ON ILLINOIS REPRESENTATIVE Lauren Underwood’s first flight during the pandemic back in March, she was the only passenger on the plane to Washington, D.C. The 33-year-old—who is the youngest Black woman ever elected to Congress and also a registered nurse with master’s degrees in nursing and public health—has a heart condition (supraventricular tachycardia) that puts her at elevated risk of complications if she contracts covid-19.
This has meant that doing her job—as both a legislator in a country clawing its way through economic crisis, where the unemployment benefits holding up many American families are about to expire and a candidate up for reelection in November in the historically conservative district she flipped two years ago—has been trickier than usual.
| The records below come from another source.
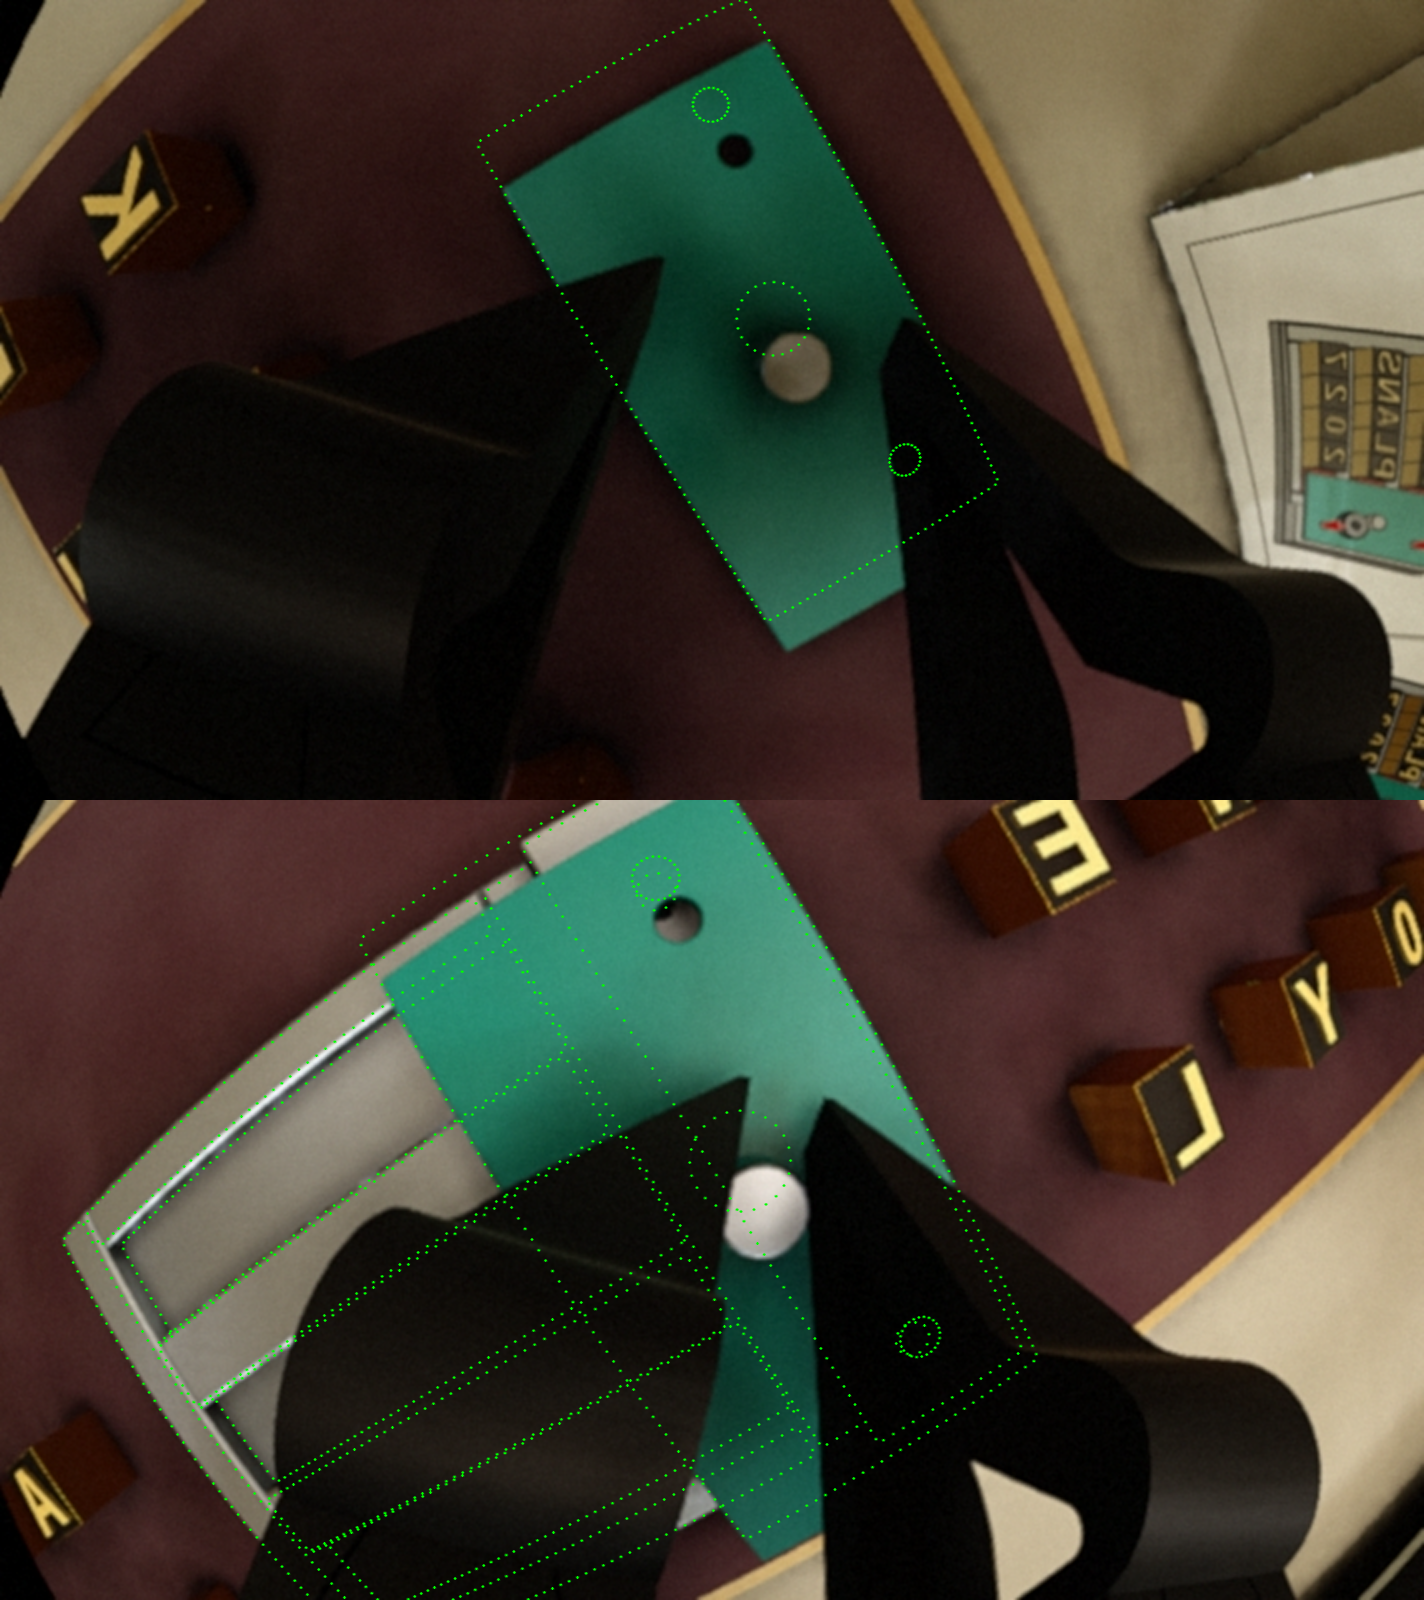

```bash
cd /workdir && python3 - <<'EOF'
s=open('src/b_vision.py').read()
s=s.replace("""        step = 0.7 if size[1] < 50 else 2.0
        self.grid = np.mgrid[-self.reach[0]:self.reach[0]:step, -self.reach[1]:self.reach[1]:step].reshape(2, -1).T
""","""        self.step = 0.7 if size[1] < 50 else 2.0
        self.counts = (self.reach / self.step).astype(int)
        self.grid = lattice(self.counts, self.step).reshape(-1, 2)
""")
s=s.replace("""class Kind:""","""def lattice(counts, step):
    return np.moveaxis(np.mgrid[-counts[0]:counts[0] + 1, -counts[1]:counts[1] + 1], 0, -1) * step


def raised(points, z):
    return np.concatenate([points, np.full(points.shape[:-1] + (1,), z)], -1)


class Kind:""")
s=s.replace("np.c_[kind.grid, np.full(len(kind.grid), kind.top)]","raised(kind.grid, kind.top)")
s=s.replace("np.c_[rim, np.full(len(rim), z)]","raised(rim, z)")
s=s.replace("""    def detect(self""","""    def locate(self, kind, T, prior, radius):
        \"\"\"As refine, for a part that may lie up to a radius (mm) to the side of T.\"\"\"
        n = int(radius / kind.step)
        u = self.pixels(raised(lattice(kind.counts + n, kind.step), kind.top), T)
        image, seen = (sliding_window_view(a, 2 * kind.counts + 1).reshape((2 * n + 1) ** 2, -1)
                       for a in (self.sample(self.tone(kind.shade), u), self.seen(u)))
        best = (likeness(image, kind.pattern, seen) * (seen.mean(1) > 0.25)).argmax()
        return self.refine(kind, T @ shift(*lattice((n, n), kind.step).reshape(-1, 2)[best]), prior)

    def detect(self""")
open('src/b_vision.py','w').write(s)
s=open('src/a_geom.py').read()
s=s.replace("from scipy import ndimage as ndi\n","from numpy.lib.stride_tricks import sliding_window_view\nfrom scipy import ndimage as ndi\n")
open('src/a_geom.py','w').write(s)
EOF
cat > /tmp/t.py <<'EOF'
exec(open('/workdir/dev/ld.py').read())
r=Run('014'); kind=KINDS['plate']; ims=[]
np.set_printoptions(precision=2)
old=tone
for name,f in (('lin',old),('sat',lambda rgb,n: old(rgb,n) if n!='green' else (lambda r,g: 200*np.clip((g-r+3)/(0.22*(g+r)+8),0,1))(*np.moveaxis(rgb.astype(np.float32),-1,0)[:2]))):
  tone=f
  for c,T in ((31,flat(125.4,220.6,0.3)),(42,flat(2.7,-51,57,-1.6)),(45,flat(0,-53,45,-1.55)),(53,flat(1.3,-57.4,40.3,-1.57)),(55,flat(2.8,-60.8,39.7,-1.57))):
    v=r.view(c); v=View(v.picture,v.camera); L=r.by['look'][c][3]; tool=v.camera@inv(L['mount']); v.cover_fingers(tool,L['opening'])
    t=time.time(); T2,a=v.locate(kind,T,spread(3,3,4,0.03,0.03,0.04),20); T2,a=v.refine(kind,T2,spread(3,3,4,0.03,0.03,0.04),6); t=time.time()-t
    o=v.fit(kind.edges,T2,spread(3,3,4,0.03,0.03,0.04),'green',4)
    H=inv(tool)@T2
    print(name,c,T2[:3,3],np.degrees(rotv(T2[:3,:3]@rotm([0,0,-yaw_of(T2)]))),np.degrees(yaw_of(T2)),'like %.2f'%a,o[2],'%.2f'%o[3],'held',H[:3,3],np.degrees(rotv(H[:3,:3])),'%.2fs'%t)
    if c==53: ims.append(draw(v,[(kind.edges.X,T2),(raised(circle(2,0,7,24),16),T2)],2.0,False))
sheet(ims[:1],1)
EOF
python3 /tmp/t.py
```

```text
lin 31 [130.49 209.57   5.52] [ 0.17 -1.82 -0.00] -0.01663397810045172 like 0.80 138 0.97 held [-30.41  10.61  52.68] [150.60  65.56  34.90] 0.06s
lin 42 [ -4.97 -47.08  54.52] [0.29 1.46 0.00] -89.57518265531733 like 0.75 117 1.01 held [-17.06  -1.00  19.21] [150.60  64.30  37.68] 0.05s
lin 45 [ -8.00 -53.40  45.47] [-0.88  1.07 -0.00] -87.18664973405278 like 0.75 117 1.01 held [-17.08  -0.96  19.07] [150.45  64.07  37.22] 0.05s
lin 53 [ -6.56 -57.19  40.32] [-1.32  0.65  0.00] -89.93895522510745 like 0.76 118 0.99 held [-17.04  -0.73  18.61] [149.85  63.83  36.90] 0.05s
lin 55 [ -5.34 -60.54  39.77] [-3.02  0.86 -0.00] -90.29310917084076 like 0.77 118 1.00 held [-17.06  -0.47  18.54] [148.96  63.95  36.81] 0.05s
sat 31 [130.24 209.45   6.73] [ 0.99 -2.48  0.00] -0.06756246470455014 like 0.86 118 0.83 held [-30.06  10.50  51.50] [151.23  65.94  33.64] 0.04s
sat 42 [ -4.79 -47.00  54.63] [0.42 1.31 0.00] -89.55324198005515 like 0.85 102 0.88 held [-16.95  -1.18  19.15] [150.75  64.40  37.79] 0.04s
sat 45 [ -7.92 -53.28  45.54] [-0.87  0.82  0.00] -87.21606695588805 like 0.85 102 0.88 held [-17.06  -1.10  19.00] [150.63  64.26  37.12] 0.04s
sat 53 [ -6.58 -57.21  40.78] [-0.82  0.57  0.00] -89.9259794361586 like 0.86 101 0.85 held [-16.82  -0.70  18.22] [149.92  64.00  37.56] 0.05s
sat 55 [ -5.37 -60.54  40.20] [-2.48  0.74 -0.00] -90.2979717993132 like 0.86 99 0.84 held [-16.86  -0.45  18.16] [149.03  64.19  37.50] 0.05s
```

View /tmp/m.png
Underwood works mainly while sheltering at home in Naperville, participating in video conferences with colleagues and holding hearings over Webex, but when we speak, she’s in her car taking a “rare field trip” to Waukegan for a press conference on the use of cares Act funds in her district. Before she tells me more about how the work in Washington gets done in a pandemic, she talks about the anxiety of just trying to get to the capital every month. Her most recent flight was full. “No one right next to me,” she says, “but I was very scared because the man on the aisle was very, very, very slowly drinking a coffee without a mask on. It was just like, Oooh, God.”
This story is from the July 20 - August 02, 2020 edition of New York magazine.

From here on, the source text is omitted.